Although some experts remained sceptical in the absence of data from the third phase of the trial, the development boosted risk sentiment and suppressed safe-haven gold on Tuesday.

Meanwhile, White House adviser Kellyanne Conway pointed out that US President Donald Trump will hold a news conference on Tuesday to release an update on six coronavirus vaccines.

Market boss Peter Schiff said, "nothing goes up every day, and gold and silver will not be an exception to this rule." Without a bull market that is rising every day, there will always be moments of depression. "

Ole Hansen, head of Commodity Strategy, Saxo BankUs real yields and the US dollar have risen in recent days, eliminating the two main drivers behind the recent rise in gold prices. Gold is accelerating its decline as short-term traders who have taken advantage of the recent stock market rally want to exit the market.

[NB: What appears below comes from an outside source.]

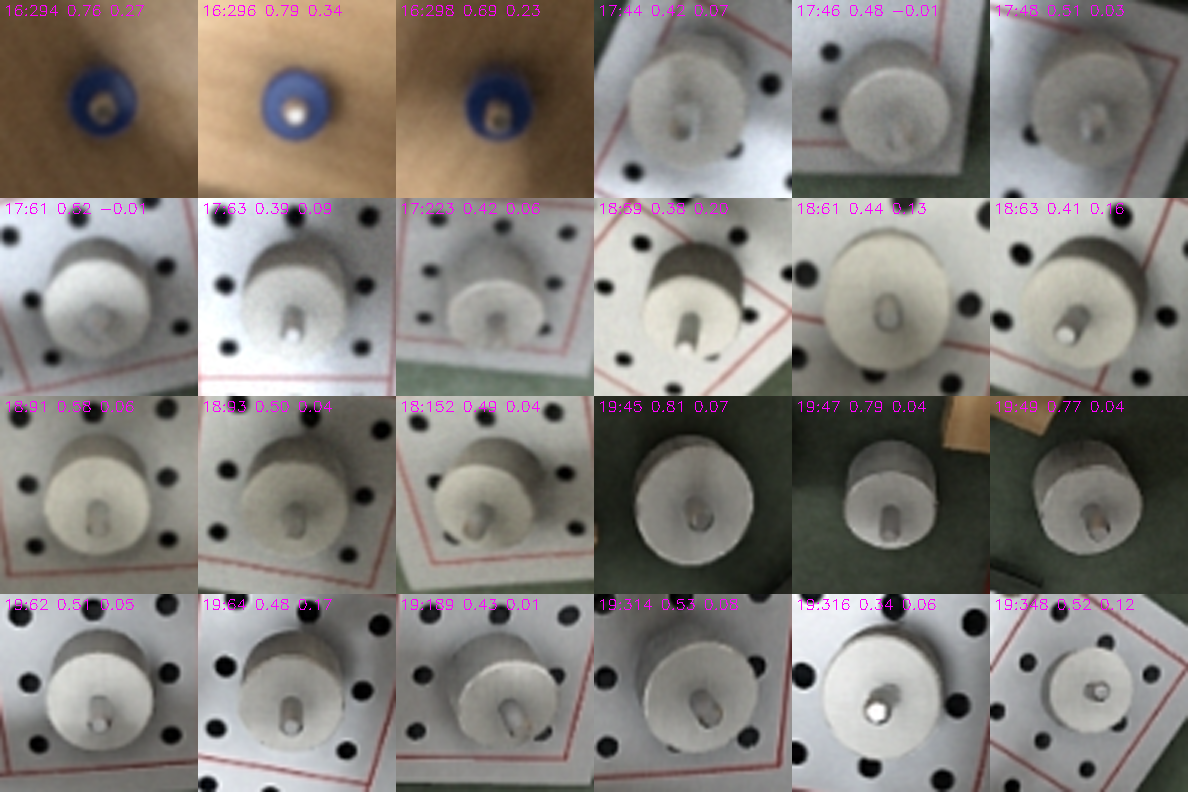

However, Hansen believes that the fall in gold prices is a consolidation after a sharp rise earlier this year. Gold remains bullish due to rising inflation, negative real interest rates and the possibility of a yield curve in the US.

George Gero, Managing Director of Royal Bank of Canada Wealth ManagementGold prices have fallen below $2000 an ounce, as profit-taking triggered stops, he said.

George Gero said, "the US stimulus bill has been shelved, global stock markets have improved, and the warmest news of the pandemic and Russia's current vaccine." As ETF sellers increase volatility, gold's profit recovery period offsets sell stops. Gero said. 'most gold buyers have been very sensitive to prices recently, which increases volatility,'he said.

"buyers may wait for the selling to fade, as the selling may receive a margin call and follow the selling the next day," he said. "

Us stocks gold and silver stocks fell collectively

As gold and silver prices fell, US gold and silver stocks fell collectively, with silver ETF-iShares falling by more than 7 per cent and gold ETF-SPDR by more than 4 per cent at one point. Pan am silver fell more than 7%, Barrick gold and Paramount gold fell more than 6%, Yamana gold fell nearly 6%, Newmont mining fell more than 5%.

Is this the end of the gold market?

Economist Citigroup IncGold prices will hit $2100 an ounce in the third quarter and could rise to $2300 an ounce in the next six to 12 months, according to the latest forecast; the risks to gold prices are mainly upside.

Ole Hansen, head of commodity strategy at Saxo Bank, pointed out thatReal US yields and the dollar have risen in recent days, eliminating the two main drivers behind the recent rise in gold prices. Gold is accelerating its decline as short-term traders who have taken advantage of the recent stock market rally want to exit the market. However, I personally believe that this round of gold price decline is the consolidation after a sharp rise earlier this year. Gold remains bullish due to rising inflation, negative real interest rates and the possibility of a yield curve in the US.

China Merchants BankIt is believed that the recent adjustment of precious metals is mainly due to the higher-than-expected increase in July non-farm payrolls data released by the United States on Friday night, the correction of real interest rates on US debt and a rebound in low levels, while the price of gold fell. In addition, gold experienced a sharp rise in the early period, in the technology is seriously overbought, long trading has been relatively crowded, there is a pullback demand.

But they do not think that the bull market in gold is over, and the current correction is normal after the rally. The first support level below is expected to be $1930. If it loses, it could fall into the support range of $1860-1900. From a trend point of view, real interest rates in the dollar are expected to continue to decline under the combined effect of the Fed's "policy hand" and the gradual recovery of the inflation hub. In other words, the rising logic of gold trend has not changed, and bulls can continue to hold.

Edit / lydiali

The translation is provided by third-party software.